Las manos del siervo, curtidas por las cuerdas de los arcos, las trampas y los cuchillos, suplicaron la misericordia de Meg cuando confesó.

- El señor -susurró finalmente.

- Está demasiado débil para abandonar su lecho. ¿Acaso has estado en sus aposentos para recibir la orden de que me mintieras?

El guardabosque sacudió la cabeza con tanta fuerza que su grasiento pelo se agitó.

- No milady. Fue Sir Duncan quien me lo ordenó.

Meg se quedó inmóvil.

- ¿Qué te dijo Duncan?

- Nada de venados para el normando.

- Entiendo.

De hecho, lo entendía demasiado bien.

Por un momento se quedó paralizada. Se había alegrado al ver regresar a Duncan de las Cruzadas, pues su primo Rufus, un sajón rebelde que se había quedado al mando de los reevers, no estaba interesado en mantener la paz con Henry. Lo cierto es que a ella tampoco le agradaba la idea de ser ofrecida a un desconocido caballero normando para mantener la paz en las tierras fronterizas del norte, pero aborrecía la idea de que se produjeran más derramamientos de sangre.

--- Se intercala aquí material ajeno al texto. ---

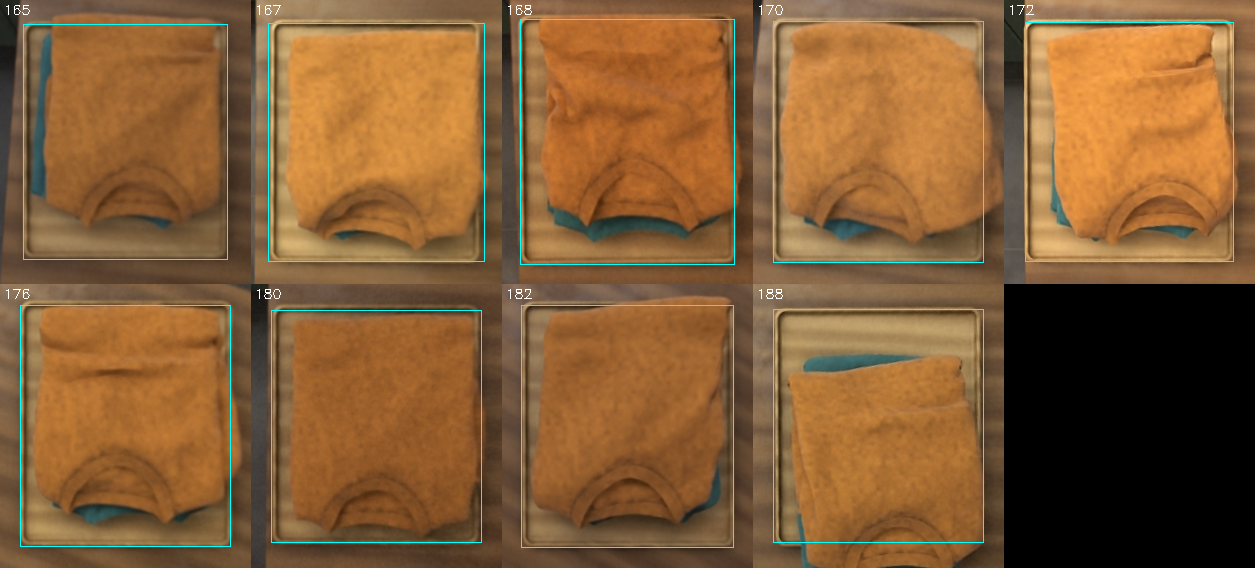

Las constantes presiones y ofensivas contra el rey inglés, además de las batallas que se libraban entre sajones ambiciosos mientras los líderes como Duncan se encontraban lejos participando en una Cruzada sagrada, habían agotado a los vasallos de la fortaleza, junto con sus campos y sus esperanzas de un futuro mejor.

Los siervos atribuían su mala fortuna a la venganza de una bruja glendruid por haber sido entregada al hombre equivocado. Meg atribuía el deplorable estado de los campos al desinterés de su padre, un hombre obsesionado por frenar el avance de los ingleses casando a su hija con Duncan de Maxwell, un caballero sin tierras, conocido como el Martillo Escocés por su fiereza.

Duncan… no sucumbas a los reclamos de mi padre. Si lo haces nos invadirán las plagas, el hambre y la muerte.

- ¿Milady?

La voz del guardabosque sonaba insegura. Nunca había visto a la hija del señor tan cansada y ojerosa.

- Puedes irte -dijo Meg finalmente-. Gracias por decirme la verdad, aunque casi llega demasiado tarde. Prepáralo todo para cazar a un ciervo. Lo necesitamos para el banquete de bodas.

El siervo hizo una pequeña reverencia, pero no se retiró.

- ¿Hay algo más? -le preguntó la joven.

- Duncan de Maxwell -se limitó a responder el guardabosque.

- Él no es el señor del castillo de Blackthorne y jamás lo será. Soy yo la que da las órdenes y seguiré haciéndolo.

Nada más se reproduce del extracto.